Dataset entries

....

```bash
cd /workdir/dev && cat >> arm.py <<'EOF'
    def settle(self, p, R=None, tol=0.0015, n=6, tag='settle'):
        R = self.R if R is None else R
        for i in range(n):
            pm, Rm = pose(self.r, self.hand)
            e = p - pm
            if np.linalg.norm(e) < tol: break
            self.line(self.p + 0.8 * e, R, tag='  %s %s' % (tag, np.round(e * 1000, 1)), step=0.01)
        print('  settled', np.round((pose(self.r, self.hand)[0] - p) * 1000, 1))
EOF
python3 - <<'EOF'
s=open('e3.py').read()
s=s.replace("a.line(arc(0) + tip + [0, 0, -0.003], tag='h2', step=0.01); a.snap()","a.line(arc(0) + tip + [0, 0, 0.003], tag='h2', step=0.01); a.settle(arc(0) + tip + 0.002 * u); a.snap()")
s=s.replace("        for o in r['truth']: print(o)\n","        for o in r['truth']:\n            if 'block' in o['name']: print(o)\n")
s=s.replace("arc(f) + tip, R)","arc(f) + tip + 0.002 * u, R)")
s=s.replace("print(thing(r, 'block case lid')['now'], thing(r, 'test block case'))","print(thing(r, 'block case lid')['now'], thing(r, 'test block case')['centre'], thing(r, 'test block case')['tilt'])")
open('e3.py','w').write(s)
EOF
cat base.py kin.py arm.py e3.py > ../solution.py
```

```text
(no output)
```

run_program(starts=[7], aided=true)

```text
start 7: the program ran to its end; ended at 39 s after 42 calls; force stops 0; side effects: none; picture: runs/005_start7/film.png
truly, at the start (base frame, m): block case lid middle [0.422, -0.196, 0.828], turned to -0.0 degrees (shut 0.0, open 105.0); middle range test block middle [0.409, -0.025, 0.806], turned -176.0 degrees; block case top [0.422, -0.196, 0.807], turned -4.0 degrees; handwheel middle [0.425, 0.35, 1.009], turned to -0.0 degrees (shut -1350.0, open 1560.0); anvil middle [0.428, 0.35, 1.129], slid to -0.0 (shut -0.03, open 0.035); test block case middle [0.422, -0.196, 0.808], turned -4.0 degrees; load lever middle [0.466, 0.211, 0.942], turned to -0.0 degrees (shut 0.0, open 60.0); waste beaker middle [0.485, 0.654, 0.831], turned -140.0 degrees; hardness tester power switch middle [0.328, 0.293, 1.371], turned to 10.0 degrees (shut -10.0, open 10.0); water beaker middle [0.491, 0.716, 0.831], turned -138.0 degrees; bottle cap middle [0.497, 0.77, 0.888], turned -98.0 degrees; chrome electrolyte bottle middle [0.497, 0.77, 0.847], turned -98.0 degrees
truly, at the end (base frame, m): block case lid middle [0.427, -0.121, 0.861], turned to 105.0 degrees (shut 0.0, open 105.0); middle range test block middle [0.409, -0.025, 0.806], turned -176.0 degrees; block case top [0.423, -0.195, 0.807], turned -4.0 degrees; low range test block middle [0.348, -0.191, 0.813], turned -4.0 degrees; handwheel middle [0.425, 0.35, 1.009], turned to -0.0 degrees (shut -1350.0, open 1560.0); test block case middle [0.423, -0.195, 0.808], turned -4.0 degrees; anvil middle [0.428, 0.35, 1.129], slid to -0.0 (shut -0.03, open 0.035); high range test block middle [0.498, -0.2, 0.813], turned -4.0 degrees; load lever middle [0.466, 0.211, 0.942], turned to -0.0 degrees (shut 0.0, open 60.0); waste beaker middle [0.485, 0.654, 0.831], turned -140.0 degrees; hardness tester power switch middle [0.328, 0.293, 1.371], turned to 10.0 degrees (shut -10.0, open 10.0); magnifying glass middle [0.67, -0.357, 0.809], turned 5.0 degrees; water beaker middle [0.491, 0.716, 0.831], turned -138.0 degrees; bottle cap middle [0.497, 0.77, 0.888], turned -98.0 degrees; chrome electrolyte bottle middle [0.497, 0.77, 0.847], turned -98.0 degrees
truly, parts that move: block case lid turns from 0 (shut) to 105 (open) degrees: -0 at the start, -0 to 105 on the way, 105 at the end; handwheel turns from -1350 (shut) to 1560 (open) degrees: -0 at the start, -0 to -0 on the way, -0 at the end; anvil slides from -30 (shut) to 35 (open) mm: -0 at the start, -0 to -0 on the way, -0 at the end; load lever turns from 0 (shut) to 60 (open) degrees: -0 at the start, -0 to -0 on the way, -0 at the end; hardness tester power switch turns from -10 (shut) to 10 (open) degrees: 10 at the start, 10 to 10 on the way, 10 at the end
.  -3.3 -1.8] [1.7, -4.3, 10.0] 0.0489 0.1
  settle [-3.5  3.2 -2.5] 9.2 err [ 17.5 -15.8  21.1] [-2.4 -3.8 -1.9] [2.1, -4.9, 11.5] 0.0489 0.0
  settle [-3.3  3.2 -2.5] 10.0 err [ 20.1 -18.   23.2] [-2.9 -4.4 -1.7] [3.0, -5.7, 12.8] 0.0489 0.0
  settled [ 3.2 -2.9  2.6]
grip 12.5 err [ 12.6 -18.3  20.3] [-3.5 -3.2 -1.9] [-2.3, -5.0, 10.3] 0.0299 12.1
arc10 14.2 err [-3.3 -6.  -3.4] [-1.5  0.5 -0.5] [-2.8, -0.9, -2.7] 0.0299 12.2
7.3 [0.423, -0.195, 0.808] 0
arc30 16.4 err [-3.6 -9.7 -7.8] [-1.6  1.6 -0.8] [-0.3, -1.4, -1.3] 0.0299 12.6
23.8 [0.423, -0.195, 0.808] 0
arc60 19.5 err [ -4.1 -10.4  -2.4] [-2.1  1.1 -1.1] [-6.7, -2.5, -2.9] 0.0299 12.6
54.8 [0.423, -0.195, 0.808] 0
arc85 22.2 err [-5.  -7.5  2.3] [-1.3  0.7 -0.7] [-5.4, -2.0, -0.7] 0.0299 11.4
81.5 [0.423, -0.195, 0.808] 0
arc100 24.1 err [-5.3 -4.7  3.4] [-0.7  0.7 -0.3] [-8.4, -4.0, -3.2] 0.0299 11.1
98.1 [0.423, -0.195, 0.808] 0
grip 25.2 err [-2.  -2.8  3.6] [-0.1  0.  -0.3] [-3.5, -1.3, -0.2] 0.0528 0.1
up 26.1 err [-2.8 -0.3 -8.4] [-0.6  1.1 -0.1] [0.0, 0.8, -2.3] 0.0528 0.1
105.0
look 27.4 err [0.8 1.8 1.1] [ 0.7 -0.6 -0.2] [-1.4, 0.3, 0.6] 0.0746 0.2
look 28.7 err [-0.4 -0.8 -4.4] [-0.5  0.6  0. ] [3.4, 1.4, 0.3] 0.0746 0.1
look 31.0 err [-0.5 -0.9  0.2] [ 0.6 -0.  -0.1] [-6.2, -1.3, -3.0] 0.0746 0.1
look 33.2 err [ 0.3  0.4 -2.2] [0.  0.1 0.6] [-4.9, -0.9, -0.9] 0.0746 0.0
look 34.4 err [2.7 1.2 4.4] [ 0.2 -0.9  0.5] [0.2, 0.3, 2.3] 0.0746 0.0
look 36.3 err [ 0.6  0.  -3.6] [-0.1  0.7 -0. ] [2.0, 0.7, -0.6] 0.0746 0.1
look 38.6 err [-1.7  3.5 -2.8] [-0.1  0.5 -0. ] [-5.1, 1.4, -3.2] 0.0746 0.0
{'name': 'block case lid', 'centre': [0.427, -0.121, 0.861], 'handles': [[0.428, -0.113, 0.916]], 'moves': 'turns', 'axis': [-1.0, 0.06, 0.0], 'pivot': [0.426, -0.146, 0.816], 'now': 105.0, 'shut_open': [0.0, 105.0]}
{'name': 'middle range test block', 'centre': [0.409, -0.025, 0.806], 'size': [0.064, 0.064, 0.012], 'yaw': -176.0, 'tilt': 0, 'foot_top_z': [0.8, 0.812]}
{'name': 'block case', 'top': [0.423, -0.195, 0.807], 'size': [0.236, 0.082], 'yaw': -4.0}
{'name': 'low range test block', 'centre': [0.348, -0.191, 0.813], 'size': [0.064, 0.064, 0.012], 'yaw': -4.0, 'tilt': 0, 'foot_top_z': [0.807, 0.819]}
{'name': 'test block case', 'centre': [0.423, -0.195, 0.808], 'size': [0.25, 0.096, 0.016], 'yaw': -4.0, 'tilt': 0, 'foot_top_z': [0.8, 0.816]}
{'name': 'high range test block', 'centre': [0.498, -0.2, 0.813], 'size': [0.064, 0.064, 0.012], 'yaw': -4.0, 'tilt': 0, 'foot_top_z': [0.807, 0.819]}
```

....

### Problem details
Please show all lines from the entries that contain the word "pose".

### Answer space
            pm, Rm = pose(self.r, self.hand)
        print('  settled', np.round((pose(self.r, self.hand)[0] - p) * 1000, 1))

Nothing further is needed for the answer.